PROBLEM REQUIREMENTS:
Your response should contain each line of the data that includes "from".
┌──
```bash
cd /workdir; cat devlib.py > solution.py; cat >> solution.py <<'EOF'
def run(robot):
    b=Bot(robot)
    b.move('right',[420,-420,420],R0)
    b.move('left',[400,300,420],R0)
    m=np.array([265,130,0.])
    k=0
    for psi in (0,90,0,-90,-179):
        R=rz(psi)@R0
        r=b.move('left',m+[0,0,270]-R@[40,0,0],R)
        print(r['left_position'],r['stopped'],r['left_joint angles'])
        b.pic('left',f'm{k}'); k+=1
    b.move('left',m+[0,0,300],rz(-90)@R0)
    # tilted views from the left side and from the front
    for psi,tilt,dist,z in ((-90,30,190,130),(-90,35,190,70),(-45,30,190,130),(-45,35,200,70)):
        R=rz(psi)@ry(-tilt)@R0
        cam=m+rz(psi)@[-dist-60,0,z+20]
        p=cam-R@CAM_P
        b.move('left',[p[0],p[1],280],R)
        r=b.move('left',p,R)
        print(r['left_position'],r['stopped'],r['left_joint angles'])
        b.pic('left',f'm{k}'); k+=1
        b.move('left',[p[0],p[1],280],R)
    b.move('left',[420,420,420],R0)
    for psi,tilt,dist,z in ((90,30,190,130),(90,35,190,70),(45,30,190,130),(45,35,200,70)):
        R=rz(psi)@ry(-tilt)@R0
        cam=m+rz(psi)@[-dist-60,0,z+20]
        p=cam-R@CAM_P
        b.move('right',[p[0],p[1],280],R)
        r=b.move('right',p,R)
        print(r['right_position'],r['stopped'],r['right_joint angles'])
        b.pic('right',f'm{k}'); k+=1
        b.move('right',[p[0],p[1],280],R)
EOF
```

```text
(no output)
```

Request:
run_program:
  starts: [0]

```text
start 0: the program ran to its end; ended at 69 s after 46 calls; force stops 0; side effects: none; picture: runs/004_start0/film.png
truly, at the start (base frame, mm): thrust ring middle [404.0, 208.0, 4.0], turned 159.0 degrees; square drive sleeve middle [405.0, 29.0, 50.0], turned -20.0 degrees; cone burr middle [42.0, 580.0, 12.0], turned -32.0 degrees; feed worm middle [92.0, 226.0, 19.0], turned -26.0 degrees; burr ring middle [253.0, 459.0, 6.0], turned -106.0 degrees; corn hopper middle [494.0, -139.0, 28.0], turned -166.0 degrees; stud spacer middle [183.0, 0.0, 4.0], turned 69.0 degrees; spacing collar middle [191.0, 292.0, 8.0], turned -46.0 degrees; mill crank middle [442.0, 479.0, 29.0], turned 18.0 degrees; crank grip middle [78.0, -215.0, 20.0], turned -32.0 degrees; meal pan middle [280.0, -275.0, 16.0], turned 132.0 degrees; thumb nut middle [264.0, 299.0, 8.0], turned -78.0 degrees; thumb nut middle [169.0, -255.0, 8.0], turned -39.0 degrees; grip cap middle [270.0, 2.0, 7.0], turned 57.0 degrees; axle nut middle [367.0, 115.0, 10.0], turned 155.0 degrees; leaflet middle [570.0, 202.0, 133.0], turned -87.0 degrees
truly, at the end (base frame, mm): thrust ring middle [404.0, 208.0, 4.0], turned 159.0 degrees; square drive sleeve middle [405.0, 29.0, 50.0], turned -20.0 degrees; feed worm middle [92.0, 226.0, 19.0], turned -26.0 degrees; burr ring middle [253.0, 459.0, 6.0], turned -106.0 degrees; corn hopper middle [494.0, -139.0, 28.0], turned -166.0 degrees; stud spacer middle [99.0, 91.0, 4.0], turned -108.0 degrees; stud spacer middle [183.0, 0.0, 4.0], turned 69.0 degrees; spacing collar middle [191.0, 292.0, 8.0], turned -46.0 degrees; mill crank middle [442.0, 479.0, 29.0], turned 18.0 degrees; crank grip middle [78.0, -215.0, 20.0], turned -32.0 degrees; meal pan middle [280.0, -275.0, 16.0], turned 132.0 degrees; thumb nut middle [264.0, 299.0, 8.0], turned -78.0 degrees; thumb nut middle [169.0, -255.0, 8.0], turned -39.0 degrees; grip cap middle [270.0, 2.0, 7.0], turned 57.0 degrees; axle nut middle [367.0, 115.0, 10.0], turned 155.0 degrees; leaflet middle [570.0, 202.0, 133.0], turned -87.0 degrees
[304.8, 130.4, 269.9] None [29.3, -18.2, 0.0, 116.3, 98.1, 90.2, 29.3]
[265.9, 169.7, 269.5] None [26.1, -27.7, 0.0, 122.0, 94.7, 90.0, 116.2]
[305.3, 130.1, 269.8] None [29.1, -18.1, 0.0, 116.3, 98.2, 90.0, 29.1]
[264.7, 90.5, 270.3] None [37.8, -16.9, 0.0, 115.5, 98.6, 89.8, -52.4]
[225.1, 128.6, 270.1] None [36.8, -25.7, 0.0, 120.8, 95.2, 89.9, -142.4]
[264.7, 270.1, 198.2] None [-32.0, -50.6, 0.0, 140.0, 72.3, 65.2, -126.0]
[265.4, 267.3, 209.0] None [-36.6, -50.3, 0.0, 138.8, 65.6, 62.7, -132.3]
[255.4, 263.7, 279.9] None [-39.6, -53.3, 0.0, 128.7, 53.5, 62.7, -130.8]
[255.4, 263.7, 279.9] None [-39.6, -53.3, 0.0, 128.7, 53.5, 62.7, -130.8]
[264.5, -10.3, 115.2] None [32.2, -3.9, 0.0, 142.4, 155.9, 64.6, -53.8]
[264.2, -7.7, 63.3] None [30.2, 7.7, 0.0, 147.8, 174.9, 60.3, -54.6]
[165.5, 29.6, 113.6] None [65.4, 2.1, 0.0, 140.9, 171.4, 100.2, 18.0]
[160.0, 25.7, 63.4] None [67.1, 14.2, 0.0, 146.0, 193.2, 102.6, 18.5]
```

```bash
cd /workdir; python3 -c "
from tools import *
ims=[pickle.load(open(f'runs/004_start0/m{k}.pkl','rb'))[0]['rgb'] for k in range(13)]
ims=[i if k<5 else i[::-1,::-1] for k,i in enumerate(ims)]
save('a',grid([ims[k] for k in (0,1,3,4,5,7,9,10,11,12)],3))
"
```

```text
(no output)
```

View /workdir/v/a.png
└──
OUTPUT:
    # tilted views from the left side and from the front
from tools import *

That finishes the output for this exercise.